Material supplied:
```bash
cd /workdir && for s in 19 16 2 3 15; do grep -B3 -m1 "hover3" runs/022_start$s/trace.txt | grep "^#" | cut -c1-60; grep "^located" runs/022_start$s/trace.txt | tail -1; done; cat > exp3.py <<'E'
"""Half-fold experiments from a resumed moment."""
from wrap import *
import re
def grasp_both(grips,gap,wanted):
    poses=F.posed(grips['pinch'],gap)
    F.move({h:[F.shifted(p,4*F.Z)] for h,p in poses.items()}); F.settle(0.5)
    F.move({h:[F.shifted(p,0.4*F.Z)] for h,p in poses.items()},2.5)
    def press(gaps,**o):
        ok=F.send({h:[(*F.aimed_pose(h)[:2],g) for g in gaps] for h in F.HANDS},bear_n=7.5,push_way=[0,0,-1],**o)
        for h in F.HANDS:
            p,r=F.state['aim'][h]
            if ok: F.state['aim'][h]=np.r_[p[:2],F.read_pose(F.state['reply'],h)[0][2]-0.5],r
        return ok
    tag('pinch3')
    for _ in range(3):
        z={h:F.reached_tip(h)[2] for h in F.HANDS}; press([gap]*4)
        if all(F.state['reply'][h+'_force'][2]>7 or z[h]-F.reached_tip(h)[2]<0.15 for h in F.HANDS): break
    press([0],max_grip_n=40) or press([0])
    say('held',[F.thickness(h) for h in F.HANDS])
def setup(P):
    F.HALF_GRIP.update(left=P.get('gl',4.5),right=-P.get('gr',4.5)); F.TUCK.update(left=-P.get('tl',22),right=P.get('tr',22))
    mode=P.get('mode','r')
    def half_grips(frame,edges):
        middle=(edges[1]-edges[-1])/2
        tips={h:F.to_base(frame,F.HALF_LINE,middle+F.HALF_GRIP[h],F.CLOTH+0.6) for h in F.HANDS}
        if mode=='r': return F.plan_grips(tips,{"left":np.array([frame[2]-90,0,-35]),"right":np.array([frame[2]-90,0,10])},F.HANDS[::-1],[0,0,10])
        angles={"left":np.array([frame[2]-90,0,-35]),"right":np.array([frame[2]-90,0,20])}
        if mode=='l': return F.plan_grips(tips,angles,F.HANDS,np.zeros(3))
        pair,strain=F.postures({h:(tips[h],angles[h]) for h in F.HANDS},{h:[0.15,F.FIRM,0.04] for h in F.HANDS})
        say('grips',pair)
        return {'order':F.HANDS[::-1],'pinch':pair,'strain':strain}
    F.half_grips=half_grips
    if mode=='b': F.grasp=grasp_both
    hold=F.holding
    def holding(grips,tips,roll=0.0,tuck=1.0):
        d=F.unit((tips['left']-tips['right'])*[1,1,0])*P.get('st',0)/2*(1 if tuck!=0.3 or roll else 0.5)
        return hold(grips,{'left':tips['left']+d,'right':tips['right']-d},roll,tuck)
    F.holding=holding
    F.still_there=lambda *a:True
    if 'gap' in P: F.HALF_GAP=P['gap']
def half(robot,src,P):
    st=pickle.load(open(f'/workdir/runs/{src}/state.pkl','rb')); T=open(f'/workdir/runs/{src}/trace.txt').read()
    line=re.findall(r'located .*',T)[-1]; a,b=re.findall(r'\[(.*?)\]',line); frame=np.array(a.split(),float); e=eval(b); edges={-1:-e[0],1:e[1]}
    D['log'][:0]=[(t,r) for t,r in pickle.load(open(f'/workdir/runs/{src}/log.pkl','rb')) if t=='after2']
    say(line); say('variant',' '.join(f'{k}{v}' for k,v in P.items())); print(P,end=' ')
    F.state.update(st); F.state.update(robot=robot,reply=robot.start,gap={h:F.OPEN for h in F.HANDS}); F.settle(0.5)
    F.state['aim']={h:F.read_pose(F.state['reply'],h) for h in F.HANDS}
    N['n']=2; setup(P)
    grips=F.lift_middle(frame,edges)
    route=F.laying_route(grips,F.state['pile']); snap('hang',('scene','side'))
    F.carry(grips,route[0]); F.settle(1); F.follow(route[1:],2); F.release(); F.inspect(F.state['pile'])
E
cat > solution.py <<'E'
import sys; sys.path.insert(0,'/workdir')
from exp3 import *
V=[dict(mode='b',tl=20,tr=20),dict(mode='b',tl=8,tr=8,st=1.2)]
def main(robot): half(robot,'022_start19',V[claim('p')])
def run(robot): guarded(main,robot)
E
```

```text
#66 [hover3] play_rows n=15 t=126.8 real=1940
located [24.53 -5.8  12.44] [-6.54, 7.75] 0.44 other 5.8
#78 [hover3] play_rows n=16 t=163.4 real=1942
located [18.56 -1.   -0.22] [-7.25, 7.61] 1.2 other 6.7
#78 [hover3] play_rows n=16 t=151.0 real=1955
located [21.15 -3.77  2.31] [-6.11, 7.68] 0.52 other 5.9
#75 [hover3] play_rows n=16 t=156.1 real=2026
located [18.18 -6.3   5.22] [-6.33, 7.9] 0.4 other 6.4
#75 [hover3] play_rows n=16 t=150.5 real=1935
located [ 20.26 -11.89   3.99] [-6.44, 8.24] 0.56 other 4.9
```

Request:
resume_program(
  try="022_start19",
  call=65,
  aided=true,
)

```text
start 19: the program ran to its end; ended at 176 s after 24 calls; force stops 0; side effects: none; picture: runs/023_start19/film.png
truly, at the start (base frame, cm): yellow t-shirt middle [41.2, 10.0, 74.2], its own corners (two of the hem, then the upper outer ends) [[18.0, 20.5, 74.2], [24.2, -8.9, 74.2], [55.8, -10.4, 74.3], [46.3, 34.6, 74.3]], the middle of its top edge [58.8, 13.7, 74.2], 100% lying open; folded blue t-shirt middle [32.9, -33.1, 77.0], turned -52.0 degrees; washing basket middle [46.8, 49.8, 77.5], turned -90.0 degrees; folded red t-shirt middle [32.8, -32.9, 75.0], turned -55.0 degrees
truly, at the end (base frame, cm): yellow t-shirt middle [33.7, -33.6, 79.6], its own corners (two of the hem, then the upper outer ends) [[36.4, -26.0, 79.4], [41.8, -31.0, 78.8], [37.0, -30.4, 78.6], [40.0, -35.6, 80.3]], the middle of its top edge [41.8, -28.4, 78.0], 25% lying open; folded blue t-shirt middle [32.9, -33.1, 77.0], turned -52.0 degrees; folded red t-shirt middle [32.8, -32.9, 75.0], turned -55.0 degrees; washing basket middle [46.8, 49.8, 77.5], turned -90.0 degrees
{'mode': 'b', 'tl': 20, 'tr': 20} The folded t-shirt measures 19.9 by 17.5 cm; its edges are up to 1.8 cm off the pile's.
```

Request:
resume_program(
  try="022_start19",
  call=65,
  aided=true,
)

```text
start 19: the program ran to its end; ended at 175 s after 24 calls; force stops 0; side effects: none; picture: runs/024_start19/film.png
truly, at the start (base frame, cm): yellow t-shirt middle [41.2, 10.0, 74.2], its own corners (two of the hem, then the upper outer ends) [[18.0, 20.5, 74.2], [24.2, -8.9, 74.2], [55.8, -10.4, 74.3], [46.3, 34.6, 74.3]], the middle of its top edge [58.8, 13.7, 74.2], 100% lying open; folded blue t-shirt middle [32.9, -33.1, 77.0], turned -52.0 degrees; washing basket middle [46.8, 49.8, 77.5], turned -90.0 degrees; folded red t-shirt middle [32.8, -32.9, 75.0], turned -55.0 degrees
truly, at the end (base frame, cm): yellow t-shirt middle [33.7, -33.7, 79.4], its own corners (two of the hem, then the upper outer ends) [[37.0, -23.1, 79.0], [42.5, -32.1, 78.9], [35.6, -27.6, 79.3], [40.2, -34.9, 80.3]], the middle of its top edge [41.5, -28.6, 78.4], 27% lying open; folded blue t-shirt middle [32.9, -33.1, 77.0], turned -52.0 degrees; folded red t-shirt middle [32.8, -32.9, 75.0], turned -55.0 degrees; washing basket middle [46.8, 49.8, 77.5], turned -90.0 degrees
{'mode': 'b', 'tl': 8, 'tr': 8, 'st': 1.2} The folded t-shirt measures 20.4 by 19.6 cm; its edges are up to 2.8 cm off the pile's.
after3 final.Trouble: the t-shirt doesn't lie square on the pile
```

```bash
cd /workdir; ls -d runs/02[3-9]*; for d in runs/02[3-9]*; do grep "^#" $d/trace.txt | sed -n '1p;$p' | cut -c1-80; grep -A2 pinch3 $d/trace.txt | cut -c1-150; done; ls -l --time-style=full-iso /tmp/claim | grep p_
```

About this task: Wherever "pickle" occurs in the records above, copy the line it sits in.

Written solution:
    st=pickle.load(open(f'/workdir/runs/{src}/state.pkl','rb')); T=open(f'/workdir/runs/{src}/trace.txt').read()
    D['log'][:0]=[(t,r) for t,r in pickle.load(open(f'/workdir/runs/{src}/log.pkl','rb')) if t=='after2']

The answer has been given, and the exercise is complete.